Recessão maior mesmo que economia não caia mais

A recessão de 2,3% que o Governo prevê para 2013 e que foi inscrita no Orçamento Retificativo deverá ser mais profunda, bastando para isso que a economia estagne ao longo dos três últimos trimestres do ano.

De acordo com o Instituto Nacional de Estatística (INE), a economia terá caído 4% em termos homólogos no primeiro trimestre do ano, o segundo pior resultado desde que há registo (primeiro trimestre de 1979, com colagem de dados do Banco de Portugal e com bases de contas diferentes), tendo o pior ocorrido no primeiro trimestre de 2009 (queda de 4,1% do PIB).

Com os dados divulgada hoje pelo INE, o PIB do primeiro trimestre a preços de mercado, na ótica da despesa (dados encadeados em volume), atingiu os 37.867,8 milhões de euros, contra 38.001 milhões de euros registados no quarto trimestre.

Caso este valor do PIB se mantivesse inalterado, ou seja, sem a economia cair mais ao longo deste ano, o PIB real (sem efeito preço) seria de 151.471,2 milhões de euros em 2013.

Com este resultado a economia fecharia 2013 com uma recessão de 2,4%, superior à atualmente estimada pelo Governo e pela 'troika', de 2,3% do PIB, que já foi posta em causa pela Organização para a Cooperação e Desenvolvimento Económico (OCDE), que espera uma recessão de 2,7% do PIB este ano.

Também a Unidade Técnica de Apoio Orçamental (UTAO), numa análise ao Orçamento Retificativo divulgada hoje, aponta vários riscos à projeção do Governo e da 'troika', como a conjuntura externa e o efeito das medidas de consolidação orçamental no rendimento disponível das famílias, por exemplo.

A hipótese de a economia apresentar uma variação em cadeia nula ao longo dos últimos trimestres do ano é, segundo as previsões da Comissão Europeia, ainda assim, otimista.

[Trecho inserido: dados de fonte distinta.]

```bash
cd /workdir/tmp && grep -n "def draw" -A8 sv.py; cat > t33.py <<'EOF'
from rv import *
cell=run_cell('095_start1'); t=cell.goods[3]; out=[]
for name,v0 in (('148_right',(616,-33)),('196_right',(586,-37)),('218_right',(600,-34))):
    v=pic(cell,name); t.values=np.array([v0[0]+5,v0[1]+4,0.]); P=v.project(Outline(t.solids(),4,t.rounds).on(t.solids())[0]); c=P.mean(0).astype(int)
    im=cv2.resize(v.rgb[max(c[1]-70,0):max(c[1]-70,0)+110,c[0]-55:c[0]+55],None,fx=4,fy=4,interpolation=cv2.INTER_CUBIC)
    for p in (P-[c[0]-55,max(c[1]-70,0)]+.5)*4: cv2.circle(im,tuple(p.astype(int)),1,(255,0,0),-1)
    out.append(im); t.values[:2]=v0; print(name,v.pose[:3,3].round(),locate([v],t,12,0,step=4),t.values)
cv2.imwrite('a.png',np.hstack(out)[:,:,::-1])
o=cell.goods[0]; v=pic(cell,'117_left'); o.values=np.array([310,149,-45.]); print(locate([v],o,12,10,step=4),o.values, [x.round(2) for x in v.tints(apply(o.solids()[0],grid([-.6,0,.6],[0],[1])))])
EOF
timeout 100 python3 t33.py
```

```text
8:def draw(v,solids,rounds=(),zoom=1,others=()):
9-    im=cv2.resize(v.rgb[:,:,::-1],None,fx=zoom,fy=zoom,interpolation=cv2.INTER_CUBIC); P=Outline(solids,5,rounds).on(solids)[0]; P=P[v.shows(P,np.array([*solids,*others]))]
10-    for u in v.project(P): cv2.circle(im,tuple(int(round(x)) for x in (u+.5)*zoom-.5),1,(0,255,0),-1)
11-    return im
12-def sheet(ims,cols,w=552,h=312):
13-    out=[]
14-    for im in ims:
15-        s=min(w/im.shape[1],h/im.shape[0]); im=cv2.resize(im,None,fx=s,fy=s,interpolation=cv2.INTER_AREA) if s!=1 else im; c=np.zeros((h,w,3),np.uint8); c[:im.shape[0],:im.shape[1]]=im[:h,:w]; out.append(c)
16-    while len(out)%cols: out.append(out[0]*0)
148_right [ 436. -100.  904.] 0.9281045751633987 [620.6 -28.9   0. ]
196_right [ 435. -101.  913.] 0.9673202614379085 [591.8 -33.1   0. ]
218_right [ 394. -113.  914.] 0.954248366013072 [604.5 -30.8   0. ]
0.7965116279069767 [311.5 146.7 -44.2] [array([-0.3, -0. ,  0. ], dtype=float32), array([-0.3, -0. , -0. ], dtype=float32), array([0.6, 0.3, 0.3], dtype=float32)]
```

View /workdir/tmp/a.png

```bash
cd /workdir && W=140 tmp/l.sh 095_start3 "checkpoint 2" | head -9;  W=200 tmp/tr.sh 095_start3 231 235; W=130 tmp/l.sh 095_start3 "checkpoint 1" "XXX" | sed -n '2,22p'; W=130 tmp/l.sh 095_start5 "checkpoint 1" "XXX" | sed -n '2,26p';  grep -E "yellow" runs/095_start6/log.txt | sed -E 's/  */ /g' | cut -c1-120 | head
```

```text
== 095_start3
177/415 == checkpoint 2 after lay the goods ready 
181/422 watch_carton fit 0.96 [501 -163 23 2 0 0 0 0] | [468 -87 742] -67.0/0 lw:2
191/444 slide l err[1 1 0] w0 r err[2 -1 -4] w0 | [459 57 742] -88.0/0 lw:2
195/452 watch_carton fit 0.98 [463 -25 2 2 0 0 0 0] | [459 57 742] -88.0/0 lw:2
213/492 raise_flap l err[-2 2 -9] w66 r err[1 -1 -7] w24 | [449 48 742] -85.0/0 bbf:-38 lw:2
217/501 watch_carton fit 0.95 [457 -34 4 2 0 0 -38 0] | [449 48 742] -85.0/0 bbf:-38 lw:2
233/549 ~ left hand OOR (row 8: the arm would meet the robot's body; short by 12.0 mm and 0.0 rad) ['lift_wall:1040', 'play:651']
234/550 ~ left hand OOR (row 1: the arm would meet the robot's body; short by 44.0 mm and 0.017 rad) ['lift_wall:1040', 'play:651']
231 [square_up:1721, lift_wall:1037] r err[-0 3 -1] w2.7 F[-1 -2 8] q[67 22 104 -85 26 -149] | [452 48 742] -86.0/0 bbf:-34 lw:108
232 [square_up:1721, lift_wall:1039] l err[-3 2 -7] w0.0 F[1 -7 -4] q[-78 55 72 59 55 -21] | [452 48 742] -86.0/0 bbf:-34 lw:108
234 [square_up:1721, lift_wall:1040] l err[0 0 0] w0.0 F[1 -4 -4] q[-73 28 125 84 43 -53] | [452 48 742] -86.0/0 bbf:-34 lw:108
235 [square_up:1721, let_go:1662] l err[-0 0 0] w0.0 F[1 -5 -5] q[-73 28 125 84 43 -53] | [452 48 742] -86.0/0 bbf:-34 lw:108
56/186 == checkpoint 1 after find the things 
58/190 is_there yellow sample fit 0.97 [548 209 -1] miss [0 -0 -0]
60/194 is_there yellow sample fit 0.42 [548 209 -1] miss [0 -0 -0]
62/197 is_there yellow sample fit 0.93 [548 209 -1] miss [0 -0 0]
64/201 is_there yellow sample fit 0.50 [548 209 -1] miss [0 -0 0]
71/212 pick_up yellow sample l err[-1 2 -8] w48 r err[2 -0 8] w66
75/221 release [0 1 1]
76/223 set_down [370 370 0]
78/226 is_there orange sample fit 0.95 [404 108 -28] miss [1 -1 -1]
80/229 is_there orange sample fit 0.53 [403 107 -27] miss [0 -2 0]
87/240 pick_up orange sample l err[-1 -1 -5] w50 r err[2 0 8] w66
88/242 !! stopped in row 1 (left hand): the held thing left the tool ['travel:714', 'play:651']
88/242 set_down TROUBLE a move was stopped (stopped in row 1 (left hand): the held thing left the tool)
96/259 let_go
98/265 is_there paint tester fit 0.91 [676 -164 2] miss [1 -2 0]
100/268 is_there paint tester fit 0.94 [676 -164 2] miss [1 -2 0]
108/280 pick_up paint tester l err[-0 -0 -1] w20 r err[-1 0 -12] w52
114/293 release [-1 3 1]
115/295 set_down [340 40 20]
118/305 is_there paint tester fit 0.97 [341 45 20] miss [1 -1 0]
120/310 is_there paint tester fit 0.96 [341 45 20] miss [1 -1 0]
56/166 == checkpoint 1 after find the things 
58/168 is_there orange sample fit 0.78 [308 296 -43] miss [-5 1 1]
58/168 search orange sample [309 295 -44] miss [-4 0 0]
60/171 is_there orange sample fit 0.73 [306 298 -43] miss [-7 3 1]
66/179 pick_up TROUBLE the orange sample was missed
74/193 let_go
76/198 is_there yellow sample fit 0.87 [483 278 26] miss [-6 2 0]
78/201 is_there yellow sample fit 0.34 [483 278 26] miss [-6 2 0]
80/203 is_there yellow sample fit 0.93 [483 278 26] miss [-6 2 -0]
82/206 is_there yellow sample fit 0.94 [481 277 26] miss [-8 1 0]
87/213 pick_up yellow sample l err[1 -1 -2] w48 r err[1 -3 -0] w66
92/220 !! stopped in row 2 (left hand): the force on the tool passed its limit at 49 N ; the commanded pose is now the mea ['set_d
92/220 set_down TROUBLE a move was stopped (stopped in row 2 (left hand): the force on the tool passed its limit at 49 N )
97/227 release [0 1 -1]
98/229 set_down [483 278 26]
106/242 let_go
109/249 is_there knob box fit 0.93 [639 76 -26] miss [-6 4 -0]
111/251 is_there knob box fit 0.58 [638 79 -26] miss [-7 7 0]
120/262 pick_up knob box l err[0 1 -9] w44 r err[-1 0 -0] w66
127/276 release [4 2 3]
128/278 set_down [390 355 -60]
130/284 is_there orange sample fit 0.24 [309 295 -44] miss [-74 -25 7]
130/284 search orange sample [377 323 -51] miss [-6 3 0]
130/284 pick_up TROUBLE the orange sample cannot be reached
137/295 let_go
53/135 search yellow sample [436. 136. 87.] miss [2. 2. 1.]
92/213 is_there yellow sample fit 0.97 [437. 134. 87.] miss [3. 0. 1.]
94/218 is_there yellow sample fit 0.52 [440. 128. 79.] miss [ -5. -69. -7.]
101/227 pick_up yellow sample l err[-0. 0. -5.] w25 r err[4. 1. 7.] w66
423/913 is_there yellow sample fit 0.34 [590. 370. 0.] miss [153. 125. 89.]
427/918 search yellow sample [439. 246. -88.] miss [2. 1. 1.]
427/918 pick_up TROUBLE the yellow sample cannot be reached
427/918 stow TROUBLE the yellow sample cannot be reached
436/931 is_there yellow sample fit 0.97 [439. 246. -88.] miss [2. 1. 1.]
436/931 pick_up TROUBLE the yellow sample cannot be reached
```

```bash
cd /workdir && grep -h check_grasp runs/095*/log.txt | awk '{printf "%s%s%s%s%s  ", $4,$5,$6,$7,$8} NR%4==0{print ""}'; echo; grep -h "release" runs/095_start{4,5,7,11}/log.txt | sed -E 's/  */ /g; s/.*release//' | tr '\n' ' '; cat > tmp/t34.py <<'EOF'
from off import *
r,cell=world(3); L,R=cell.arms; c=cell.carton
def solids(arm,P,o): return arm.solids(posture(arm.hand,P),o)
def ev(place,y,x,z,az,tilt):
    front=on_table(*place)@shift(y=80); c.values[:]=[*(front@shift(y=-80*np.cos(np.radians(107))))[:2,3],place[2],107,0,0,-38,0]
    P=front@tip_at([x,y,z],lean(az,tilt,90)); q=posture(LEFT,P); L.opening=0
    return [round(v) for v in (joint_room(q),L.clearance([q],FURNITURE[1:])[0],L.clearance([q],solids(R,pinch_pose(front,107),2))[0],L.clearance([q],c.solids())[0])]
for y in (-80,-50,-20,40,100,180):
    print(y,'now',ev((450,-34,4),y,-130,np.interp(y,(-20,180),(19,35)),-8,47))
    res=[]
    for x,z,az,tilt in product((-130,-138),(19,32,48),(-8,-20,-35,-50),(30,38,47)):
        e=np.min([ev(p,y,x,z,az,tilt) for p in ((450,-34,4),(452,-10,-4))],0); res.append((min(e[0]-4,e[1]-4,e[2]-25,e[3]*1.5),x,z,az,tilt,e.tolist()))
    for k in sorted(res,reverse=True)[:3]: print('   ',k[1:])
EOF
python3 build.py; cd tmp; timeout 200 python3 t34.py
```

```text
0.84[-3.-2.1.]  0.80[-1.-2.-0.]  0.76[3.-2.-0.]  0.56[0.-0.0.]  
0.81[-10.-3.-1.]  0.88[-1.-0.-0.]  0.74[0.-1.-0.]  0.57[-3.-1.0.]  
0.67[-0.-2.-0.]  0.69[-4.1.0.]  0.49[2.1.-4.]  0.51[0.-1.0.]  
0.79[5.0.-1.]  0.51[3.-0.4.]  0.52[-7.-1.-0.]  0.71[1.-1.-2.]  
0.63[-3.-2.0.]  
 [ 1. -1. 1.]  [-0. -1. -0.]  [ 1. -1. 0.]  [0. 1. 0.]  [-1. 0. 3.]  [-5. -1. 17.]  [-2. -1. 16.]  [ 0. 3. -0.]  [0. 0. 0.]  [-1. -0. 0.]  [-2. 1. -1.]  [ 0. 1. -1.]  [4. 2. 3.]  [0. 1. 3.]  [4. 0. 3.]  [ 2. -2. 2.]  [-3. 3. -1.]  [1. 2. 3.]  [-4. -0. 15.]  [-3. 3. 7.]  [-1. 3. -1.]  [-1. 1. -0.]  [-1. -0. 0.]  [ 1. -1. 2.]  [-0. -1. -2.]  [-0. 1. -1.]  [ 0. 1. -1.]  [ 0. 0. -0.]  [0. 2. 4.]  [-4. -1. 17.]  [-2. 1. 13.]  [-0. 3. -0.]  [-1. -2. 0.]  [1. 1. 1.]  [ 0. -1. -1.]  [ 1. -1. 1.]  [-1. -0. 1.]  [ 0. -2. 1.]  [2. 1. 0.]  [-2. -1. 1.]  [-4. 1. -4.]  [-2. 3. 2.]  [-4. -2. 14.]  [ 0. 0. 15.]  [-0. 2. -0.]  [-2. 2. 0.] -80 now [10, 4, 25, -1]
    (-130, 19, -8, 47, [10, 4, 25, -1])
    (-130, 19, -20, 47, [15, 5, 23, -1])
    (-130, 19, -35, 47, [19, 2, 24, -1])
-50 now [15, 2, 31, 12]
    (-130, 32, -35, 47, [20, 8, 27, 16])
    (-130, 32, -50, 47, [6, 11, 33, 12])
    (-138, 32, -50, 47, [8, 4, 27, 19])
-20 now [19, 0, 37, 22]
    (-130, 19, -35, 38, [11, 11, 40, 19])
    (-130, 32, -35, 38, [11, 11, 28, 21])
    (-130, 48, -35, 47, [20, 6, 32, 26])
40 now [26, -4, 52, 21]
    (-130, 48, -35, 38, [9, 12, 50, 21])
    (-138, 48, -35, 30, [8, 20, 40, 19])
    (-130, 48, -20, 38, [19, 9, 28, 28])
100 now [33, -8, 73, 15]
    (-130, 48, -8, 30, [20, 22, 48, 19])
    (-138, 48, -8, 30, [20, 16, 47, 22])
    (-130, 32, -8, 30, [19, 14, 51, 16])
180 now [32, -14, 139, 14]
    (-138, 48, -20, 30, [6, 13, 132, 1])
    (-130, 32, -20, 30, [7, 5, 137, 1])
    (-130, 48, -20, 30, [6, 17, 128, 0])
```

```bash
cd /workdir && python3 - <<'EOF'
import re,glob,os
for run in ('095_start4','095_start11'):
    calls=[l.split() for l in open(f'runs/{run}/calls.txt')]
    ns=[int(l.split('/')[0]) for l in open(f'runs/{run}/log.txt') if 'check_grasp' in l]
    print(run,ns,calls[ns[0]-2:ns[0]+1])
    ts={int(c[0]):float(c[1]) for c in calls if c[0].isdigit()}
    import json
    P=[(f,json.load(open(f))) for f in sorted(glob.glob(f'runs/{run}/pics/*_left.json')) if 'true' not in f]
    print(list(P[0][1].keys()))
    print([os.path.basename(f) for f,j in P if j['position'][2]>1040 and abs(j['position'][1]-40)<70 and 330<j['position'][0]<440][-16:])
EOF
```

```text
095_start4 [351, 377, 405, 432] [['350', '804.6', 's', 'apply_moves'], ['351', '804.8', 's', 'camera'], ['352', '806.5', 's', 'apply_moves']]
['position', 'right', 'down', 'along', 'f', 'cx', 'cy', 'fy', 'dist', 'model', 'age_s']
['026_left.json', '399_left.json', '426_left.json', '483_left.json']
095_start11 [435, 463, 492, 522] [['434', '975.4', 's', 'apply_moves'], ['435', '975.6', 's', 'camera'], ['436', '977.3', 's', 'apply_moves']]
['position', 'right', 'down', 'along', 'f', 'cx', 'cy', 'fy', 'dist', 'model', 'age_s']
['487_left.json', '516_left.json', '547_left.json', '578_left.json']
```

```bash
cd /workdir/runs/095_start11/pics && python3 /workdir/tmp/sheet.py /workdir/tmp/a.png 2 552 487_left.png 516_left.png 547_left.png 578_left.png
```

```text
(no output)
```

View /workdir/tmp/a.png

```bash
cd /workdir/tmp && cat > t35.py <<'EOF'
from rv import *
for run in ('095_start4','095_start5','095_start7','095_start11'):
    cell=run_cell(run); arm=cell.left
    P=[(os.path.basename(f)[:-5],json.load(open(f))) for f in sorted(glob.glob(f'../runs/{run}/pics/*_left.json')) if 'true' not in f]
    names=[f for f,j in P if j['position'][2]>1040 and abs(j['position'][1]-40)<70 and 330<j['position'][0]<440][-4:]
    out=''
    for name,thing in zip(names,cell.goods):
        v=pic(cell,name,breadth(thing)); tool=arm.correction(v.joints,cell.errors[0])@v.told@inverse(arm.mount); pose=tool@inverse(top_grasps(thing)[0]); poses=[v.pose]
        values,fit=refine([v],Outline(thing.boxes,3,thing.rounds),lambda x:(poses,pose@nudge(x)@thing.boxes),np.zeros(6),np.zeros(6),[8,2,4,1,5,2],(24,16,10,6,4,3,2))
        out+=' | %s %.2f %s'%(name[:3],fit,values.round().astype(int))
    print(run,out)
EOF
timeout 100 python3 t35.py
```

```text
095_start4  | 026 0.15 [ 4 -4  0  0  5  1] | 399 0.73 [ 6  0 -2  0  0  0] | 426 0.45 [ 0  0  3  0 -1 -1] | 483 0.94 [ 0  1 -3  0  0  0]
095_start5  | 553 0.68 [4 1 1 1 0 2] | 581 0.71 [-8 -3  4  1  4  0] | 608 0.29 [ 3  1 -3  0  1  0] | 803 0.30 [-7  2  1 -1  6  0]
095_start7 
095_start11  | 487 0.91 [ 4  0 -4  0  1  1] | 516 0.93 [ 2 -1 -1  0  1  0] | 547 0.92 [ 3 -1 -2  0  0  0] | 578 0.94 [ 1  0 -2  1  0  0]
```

Nas últimas previsões, onde aponta para um recuo de 2,3% da economia portuguesa em 2013, a Comissão previa que no primeiro trimestre a economia recuasse 0,1% face ao último trimestre de 2012, mas segundo os dados do INE recuou 0,4%. Já em relação à variação homóloga, a Comissão previa um recuo de 3,7%, mas acabou por se registar uma queda de 4%.

Para os próximos trimestres a Comissão prevê, nas variações em cadeia, recuos de 0,2% e 0,1% no segundo e terceiro trimestre e um crescimento de 0,1% no quarto trimestre. Já em termos homólogos, a Comissão aponta para recuos de 2,9%, 2,1% e 0,3%, respetivamente no segundo, terceiro e quarto trimestre de 2013.